With that pronouncement, Tristan stops trying to get up and stays kneeling on the ground. I return to applying pressure on his back and arm.

“Tell the emergency responders to hurry the hell up!”

“I want them to treat the shooters first,” Tristan protests. “If they die, we won’t get any answers from them on why they came after you or who sent them.”

“No, you need to get treated first before you die!”

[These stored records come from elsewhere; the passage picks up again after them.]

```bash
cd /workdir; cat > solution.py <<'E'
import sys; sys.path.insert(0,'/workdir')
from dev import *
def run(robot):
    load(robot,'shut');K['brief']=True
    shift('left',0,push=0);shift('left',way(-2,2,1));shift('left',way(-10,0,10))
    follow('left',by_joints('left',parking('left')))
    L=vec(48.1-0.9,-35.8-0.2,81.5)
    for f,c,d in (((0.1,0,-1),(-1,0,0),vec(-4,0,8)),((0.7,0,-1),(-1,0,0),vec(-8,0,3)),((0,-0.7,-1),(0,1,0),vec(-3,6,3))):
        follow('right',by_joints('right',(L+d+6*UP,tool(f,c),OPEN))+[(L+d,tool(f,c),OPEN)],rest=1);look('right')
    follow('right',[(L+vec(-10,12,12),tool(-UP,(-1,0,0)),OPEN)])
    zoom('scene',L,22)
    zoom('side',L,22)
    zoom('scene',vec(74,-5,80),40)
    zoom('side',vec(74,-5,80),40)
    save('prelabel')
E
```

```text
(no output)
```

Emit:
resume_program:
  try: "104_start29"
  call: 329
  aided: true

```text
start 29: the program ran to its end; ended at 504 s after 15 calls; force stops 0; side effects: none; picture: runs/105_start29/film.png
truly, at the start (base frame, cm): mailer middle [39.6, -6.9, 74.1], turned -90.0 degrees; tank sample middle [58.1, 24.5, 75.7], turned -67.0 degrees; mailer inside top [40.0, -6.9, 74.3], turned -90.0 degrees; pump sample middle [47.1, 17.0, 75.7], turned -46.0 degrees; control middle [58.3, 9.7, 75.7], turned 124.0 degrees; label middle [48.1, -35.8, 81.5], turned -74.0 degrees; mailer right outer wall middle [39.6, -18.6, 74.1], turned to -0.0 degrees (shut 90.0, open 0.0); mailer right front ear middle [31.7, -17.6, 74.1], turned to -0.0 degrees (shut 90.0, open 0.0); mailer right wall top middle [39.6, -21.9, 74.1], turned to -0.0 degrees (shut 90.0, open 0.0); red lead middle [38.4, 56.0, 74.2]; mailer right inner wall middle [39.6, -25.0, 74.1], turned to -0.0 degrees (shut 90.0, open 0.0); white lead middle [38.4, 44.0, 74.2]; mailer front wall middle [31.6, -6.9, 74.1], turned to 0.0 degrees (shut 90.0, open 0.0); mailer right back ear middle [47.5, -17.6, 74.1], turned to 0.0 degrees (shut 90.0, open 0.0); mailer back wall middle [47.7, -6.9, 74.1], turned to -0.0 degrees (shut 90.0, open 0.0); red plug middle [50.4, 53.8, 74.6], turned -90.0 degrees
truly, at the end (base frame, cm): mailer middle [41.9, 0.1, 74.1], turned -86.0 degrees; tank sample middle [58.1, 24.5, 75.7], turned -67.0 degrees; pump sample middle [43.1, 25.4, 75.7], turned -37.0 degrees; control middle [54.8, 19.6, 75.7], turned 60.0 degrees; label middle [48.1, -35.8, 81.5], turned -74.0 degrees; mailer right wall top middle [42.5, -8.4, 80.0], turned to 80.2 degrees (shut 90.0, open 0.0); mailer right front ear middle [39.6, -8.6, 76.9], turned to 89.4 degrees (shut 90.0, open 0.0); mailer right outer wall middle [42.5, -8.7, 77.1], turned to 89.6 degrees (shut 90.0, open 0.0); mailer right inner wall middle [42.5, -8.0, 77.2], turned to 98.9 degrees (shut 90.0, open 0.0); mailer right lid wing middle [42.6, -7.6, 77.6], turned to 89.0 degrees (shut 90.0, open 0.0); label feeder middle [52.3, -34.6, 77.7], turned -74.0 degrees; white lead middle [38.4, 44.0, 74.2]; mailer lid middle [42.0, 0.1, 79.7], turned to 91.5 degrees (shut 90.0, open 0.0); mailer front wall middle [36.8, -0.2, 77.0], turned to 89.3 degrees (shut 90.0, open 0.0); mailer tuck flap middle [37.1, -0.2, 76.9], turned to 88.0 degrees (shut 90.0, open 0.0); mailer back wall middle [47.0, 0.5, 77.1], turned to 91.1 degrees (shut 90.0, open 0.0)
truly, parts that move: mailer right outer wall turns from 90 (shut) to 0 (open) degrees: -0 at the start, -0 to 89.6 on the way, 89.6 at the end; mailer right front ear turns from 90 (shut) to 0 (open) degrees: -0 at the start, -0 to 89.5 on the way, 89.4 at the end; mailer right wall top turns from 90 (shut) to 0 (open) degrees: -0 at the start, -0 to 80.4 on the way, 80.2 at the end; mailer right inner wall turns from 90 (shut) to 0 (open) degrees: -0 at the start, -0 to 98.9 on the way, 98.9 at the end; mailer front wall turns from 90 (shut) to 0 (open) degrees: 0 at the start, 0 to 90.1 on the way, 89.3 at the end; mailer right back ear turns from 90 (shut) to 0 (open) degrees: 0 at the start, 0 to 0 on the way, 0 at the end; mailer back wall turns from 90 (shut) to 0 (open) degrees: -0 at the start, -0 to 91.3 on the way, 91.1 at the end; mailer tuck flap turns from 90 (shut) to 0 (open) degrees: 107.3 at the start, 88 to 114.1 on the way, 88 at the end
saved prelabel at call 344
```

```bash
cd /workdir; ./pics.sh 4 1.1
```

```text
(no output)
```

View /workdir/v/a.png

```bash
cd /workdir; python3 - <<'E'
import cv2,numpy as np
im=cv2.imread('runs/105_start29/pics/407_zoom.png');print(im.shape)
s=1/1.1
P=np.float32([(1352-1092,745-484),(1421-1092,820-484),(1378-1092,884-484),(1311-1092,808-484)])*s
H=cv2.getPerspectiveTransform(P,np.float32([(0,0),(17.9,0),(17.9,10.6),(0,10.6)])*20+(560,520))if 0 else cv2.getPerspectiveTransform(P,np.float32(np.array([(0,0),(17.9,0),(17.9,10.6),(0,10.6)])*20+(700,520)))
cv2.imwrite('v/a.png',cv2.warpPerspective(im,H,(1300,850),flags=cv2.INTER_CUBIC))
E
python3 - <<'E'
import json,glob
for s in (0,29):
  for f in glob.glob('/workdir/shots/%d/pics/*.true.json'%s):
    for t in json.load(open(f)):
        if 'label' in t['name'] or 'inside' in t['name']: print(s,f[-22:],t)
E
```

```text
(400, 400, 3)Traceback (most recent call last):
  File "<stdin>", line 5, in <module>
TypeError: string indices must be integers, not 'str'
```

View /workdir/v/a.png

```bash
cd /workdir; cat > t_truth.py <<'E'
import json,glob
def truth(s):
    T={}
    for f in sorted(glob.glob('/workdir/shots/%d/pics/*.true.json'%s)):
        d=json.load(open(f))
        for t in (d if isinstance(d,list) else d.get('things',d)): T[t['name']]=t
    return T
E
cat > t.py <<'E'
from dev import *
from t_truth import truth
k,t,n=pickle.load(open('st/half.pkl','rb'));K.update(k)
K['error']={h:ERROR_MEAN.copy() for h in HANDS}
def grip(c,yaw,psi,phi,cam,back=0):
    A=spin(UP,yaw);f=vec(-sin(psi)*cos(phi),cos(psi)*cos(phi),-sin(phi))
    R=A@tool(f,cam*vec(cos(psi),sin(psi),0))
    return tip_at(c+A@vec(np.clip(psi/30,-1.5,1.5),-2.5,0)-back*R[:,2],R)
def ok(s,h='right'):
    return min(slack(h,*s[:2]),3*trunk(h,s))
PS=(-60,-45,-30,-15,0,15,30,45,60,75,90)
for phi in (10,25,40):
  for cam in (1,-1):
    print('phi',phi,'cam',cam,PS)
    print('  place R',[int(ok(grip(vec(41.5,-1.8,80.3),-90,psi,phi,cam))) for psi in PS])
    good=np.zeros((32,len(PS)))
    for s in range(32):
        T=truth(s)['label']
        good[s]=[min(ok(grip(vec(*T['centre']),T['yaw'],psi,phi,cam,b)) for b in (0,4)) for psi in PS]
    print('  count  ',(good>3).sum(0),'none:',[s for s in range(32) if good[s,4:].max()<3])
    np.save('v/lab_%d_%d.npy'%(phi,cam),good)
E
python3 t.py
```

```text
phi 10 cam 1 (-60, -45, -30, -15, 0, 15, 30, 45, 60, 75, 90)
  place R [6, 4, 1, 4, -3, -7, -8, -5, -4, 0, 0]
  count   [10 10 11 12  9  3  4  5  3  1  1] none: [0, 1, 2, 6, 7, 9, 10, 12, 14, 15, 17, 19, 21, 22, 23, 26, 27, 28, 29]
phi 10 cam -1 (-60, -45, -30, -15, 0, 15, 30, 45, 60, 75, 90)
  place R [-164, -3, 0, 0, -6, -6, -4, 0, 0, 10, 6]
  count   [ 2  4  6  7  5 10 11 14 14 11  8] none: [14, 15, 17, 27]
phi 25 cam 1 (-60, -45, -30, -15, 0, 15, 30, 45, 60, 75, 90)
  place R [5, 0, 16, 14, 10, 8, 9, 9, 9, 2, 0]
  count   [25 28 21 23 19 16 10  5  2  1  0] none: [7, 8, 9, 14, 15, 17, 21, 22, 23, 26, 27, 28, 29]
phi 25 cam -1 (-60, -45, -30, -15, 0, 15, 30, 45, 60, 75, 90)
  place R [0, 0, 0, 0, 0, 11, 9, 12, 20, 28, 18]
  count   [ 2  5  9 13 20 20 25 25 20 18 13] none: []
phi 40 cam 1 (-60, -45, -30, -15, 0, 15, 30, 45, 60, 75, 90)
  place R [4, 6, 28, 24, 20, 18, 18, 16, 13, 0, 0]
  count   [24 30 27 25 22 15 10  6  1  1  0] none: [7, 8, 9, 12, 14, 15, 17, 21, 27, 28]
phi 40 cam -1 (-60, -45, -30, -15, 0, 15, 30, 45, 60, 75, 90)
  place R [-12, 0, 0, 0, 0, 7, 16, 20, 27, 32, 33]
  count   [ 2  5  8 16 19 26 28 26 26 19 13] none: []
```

“I’m not going to die,” he proclaims with a roll of his eyes.

“Damn. Apparently, the feelings go both ways,” Bryan remarks softly to Tristan.

“What feelings?” I snap.

“They do,” Tristan answers, but I ignore his comment.

“Why aren’t you on the phone with 9-1-1?” I huff at the detective.

“You hear those sirens? That means they’re on the way, Kir.”

“There are always sirens blaring in the city!” I yell.

“Kir? You call her Kir like she’s a mongrel?” Tristan asks.

“It’s short for Kirsten.”

“You’re an idiot,” the mobster tells the cop.

“What do you call her?” Bryan asks but Tristan doesn’t answer.

“Sweetheart,” I answer for him. “He calls me sweetheart.”

Bryan looks between us and then laughs. “You two make the oddest couple I’ve ever fucking seen.”

“And he’s seen a lot of couples, haven’t you, Bryan?” Tristan teases.

Finally, I spot the blue lights in the distance just before the ambulance flies down the street behind them. Bryan leaves us to direct the officers to the wrecked car, telling them they’re the shooters and to cuff them if they’re still alive. If they were, they would’ve opened the doors and run or jumped out and kept shooting.

Why the fuck do people keep trying to kill me? And why does Tristan keep protecting me?

“Who’s first?” the paramedic asks when he approaches with a medical bag.

“Him. He was shot,” I say.

At the same time, Tristan mutters, “Her. She could have a brain bleed.”

“I don’t have a brain bleed! I barely scuffed my head while you have two bullets imbedded in your body!”

“I’ll take it from here, ma’am,” the responder says when he kneels next to us. “You can move your hands now.”

I pull my bloody palms away, and he takes over, ripping Tristan’s jacket and shirt off right there on the sidewalk.